Continuing on with our read-through of the Mirai botnet source code, let's take a look at the lines that come after the lines that we covered last time. These lines of code are in charge of more setup that includes setting up the socket, setting up some of the IP and TCP headers, and setting up the array of passwords that the bot will try when attempting to brute force a telnet connection.

    // (A)
    // Set up raw socket scanning and payload
    if ((rsck = socket(AF_INET, SOCK_RAW, IPPROTO_TCP)) == -1)
    {
#ifdef DEBUG
        printf("[scanner] Failed to initialize raw socket, cannot scan\n");
#endif
        exit(0);
    }
    // (B)
    fcntl(rsck, F_SETFL, O_NONBLOCK | fcntl(rsck, F_GETFL, 0));
    i = 1;
    if (setsockopt(rsck, IPPROTO_IP, IP_HDRINCL, &i, sizeof (i)) != 0)
    {
#ifdef DEBUG
        printf("[scanner] Failed to set IP_HDRINCL, cannot scan\n");
#endif
        close(rsck);
        exit(0);
    }

    // (C)
    do
    {
        source_port = rand_next() & 0xffff;
    }
    while (ntohs(source_port) < 1024);

    // (D)
    iph = (struct iphdr *)scanner_rawpkt;
    tcph = (struct tcphdr *)(iph + 1);

    // (E)
    // Set up IPv4 header
    iph->ihl = 5;
    iph->version = 4;
    iph->tot_len = htons(sizeof (struct iphdr) + sizeof (struct tcphdr));
    iph->id = rand_next();
    iph->ttl = 64;
    iph->protocol = IPPROTO_TCP;

    // Set up TCP header
    tcph->dest = htons(23);
    tcph->source = source_port;
    tcph->doff = 5;
    tcph->window = rand_next() & 0xffff;
    tcph->syn = TRUE;

    // (F)
    // Set up passwords
    add_auth_entry("\x50\x4D\x4D\x56", "\x5A\x41\x11\x17\x13\x13", 10);                     // root     xc3511
    ...
    add_auth_entry("\x56\x47\x41\x4A", "\x56\x47\x41\x4A", 1);                              // tech     tech


#ifdef DEBUG
    printf("[scanner] Scanner process initialized. Scanning started.\n");
#endif

Starting at the beginning of this code, segment (A) sets up a socket with the following properties: AF_INET, IPPROTO_TCP, and SOCK_RAW. Let's go over each one of these:

AF_INET - This means that the socket can only send out and receive packets to/from devices with the address family (AF) of IPv4. If you wanted to make a socket for communicating using the IPv6 address family, you would specify AF_INET6, and if you wanted to make a socket for communicating using the bluetooth address family, you would specify AF_BLUETOOTH.

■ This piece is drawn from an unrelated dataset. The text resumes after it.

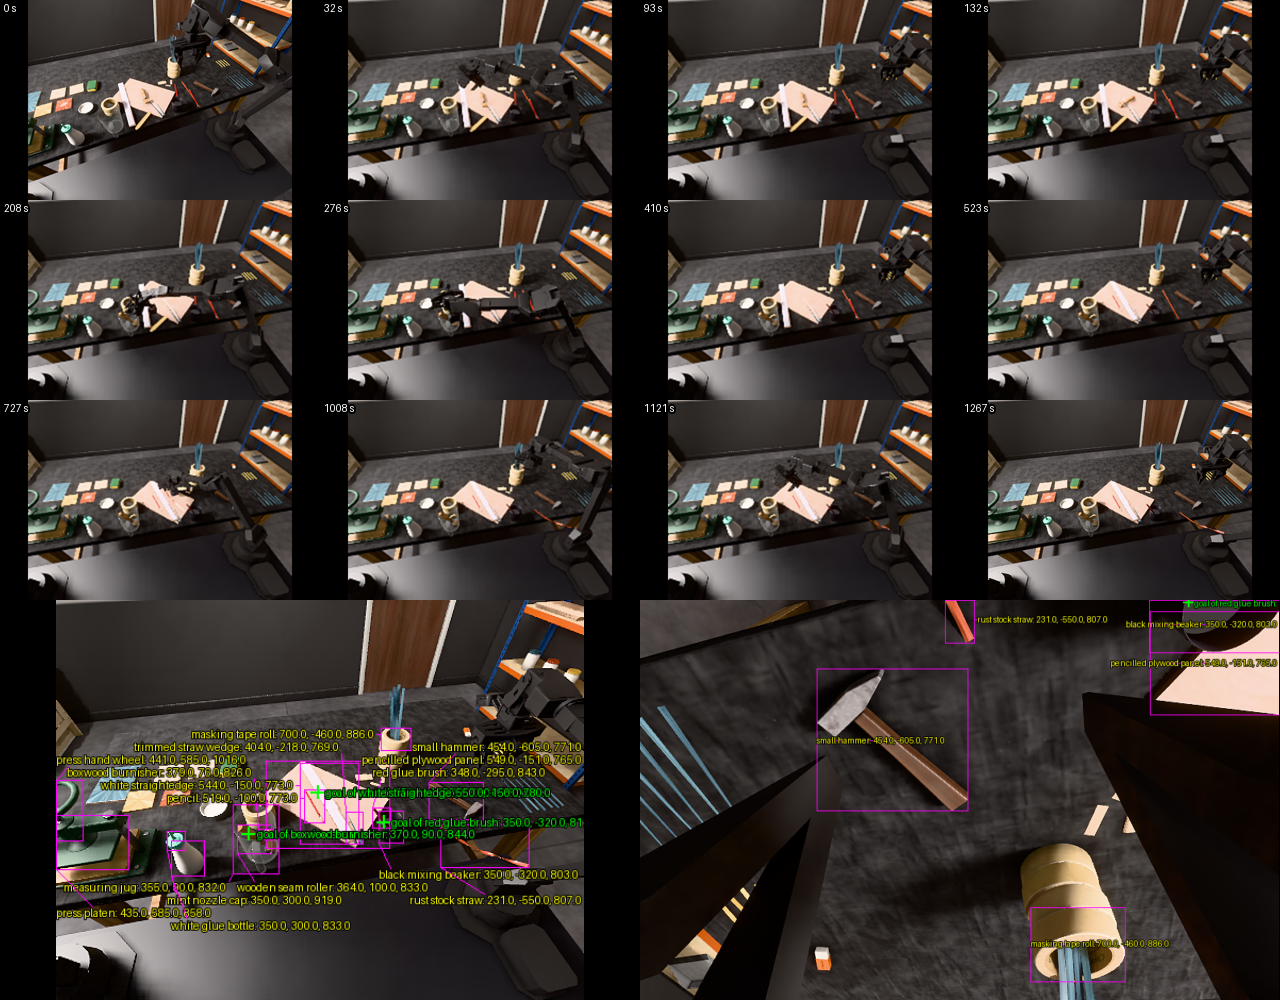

IPPROTO_TCP - This property just means that the socket will be able to speak TCP. 

SOCK_RAW - This is probably the most interesting property here, as it specifically says that this socket is a raw socket. The difference between a socket and a raw socket is that in a socket, you only get to specify the payload and not the headers, while in a raw socket, you can customize the headers as well. This will allow the attacker to play all sorts of interesting tricks by manipulating the headers in code that we'll get to in the future.

In segment (B), fcntl is used to apply the O_NONBLOCK flag to the raw socket. Fcntl allows you to manipulate a file descriptor by applying certain flags to it. A file descriptor, from my understanding, is sort of like a pointer to a file or a socket. Here, the code is setting (F_SETFL) the flags O_NONBLOCK | fcntl(rsck, F_GETFL, 0) to the file descriptor rsck, which references our raw socket. To understand the flag O_NONBLOCK | fcntl(rsck, F_GETFL, 0), we first need to understand that the | operation is essentially allowing you to take two flags and combine them into one megaflag. Knowing this, we can deduce that O_NONBLOCK | fcntl(rsck, F_GETFL, 0) essentially is saying that we take the O_NONBLOCK flag and then combine it with the currently existing flag that rsck has, which is retrieved by fcntl(rsck, F_GETFL, 0). Thus, at the end of the day, this line of code: 

fcntl(rsck, F_SETFL, O_NONBLOCK | fcntl(rsck, F_GETFL, 0));

basically just takes the raw socket referred to by rsck, and then sets the O_NONBLOCK flag on top of it along with all the other flags that it already has.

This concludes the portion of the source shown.